No Antigo Testamento da Bíblia, Arão é descrito o como o irmão mais velho de Moisés e desempenhou um papel fundamental na liderança do povo de Israel durante o período do Êxodo, quando os israelitas foram libertados da escravidão no Egito.

Em Parada de Lucas, o traficante ergueu dois espaços de luxo. Em um deles, há um grafite de 10 metros de altura com a frase: “Feliz é a nação cujo Deus é o Senhor”. A mesma imagem conta com uma representação da favela e, ao fundo, o Domo da Rocha, local sagrado em Jerusalém.

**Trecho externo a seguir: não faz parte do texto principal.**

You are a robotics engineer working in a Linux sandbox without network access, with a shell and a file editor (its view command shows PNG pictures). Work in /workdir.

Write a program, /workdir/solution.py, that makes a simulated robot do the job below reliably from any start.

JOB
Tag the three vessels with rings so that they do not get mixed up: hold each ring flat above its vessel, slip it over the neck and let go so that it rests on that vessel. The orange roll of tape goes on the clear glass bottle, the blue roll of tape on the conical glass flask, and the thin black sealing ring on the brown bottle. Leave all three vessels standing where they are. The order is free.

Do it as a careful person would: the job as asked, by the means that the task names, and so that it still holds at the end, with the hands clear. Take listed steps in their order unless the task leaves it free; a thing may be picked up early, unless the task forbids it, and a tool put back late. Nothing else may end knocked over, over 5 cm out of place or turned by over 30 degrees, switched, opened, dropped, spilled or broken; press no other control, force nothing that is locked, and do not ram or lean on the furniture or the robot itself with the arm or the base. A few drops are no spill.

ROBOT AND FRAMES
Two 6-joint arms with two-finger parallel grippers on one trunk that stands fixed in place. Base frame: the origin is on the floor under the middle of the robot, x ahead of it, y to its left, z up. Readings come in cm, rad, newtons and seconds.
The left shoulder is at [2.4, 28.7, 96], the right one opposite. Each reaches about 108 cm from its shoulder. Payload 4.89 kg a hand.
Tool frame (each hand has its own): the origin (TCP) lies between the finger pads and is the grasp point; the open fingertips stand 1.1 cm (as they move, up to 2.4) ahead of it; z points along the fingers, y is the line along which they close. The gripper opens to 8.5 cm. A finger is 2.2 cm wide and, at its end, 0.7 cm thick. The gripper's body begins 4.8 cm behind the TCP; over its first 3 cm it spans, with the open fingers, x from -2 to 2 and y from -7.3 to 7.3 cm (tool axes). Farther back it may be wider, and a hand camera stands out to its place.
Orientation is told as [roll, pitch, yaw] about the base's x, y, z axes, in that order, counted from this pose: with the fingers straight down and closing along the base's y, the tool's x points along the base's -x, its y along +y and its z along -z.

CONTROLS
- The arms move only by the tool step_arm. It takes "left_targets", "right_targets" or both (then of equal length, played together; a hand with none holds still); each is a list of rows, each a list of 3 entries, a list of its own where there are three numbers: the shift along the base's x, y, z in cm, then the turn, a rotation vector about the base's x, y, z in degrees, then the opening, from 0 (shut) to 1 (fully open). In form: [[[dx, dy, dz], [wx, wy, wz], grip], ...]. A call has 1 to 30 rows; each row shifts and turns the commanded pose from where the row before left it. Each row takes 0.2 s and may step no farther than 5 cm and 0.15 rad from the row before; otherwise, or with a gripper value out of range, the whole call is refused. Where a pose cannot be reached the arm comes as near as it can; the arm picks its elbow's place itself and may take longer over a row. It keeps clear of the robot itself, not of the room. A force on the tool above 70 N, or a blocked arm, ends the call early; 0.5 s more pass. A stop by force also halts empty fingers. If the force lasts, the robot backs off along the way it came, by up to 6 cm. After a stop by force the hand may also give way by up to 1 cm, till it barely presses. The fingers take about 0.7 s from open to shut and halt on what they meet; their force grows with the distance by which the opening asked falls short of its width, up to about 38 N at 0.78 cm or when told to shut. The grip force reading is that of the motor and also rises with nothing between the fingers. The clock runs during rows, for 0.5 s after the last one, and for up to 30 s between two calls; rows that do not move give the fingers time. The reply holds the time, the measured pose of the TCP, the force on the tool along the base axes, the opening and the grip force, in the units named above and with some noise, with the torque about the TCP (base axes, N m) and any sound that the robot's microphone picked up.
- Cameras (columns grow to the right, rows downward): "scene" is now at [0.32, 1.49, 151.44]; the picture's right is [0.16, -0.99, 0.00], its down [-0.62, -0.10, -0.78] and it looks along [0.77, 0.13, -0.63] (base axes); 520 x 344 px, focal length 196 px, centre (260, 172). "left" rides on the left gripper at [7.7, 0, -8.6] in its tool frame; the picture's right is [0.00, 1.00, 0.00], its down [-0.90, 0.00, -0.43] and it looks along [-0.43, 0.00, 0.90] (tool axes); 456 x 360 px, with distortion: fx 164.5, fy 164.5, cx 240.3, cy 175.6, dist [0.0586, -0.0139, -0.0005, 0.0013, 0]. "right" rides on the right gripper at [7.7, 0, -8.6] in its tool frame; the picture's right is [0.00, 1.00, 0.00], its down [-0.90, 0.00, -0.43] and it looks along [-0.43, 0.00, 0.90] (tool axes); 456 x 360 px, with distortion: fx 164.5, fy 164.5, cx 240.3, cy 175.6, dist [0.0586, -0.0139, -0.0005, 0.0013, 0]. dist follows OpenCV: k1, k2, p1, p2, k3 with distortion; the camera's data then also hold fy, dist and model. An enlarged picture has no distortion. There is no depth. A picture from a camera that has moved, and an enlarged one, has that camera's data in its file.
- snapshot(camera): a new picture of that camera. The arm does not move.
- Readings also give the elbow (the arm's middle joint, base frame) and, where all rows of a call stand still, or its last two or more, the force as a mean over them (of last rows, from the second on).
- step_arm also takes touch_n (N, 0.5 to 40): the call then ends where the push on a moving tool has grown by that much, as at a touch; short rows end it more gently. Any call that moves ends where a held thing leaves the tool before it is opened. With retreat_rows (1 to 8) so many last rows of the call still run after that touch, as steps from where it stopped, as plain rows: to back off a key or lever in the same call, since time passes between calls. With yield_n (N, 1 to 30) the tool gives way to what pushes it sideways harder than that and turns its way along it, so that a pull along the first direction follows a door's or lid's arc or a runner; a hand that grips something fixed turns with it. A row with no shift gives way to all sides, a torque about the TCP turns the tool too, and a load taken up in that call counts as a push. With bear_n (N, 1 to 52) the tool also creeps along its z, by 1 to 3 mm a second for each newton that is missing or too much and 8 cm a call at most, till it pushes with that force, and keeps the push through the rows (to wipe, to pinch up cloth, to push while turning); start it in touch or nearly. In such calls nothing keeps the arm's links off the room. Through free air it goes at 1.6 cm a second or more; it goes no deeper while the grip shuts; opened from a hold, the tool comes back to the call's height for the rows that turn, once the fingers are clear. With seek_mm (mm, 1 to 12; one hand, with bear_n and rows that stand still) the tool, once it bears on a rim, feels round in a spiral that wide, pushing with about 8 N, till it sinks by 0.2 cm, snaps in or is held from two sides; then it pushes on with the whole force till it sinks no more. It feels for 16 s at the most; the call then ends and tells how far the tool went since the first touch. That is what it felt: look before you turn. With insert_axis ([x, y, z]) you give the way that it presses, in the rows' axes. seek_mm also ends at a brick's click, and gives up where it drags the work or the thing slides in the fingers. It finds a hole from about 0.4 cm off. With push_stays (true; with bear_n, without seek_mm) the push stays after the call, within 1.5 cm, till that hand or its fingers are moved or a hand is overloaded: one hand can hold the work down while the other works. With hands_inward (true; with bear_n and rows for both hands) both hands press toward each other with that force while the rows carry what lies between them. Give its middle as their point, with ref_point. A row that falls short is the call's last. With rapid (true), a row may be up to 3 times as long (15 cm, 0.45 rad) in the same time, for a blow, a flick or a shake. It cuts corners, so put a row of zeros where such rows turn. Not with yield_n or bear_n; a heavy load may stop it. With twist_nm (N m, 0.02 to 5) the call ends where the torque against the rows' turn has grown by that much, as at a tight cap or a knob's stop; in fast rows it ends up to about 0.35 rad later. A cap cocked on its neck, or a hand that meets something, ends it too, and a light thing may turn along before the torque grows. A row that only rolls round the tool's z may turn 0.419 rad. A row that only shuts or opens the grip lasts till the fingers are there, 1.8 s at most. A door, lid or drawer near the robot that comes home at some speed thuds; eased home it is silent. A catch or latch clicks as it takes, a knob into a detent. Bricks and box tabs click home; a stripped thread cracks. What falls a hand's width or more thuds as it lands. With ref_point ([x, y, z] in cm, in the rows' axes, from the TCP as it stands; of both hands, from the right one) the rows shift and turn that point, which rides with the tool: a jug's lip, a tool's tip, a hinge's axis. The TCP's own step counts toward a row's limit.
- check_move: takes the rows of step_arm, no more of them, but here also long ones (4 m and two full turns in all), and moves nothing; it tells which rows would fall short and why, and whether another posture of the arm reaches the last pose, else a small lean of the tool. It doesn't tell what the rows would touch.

Em primeiro plano, homens vestindo uniformes militares com a bandeira de Israel.

Nesse mesmo local, a polícia encontrou equipamentos de sadomasoquismo; ao lado, bíblias.

Já em outra residência, com praia particular e lago artificial, há também um campo de futebol, piscina, sauna e área para churrasco. Neste ano, mesmo após a polícia ter ido ao local, o traficante realizou uma obra: ergueu uma espécie de montanha. Segundo os investigadores, seria um monte de oração.

A religião não é algo particular ao traficante, que tem 131 registros de ocorrências em seu nome e condenações por homicídio e tráfico. Ele expulsou das favelas, que abrigam 134 mil moradores, pessoas com religiões diferentes da sua, como umbandistas.

Neste ano, circularam informações de que ele proibiu festas juninas em igrejas católicas, mas a arquidiocese negou.

O primeiro registro em seu nome data de 2012: o homicídio de dois homens, em Parada de Lucas. Ele cobrava comerciantes, além de taxas de aluguel e de festas de moradores, em práticas típicas de milicianos.

Além disso, casos de desaparecimento são frequentes na região. Um deles é o de Stanley Pinheiro Fernandes Leite, 19, que desapareceu após entrar por engano no Complexo de Israel. De acordo com dois amigos que estavam com ele, o trio foi extorquido e torturado por traficantes locais.

Os jovens contaram à polícia que foram liberados após terem os braços quebrados, mas Stanley, por ser morador de uma comunidade rival, foi detido pelos agressores.

O Complexo de Israel é formado pelas favelas Parada de Lucas, Cidade Alta, Vigário Geral, Cinco Bocas e Pica-Pau e é próximo a vias importantes da cidade, como Linha Vermelha, Washington Luís e Avenida Brasil.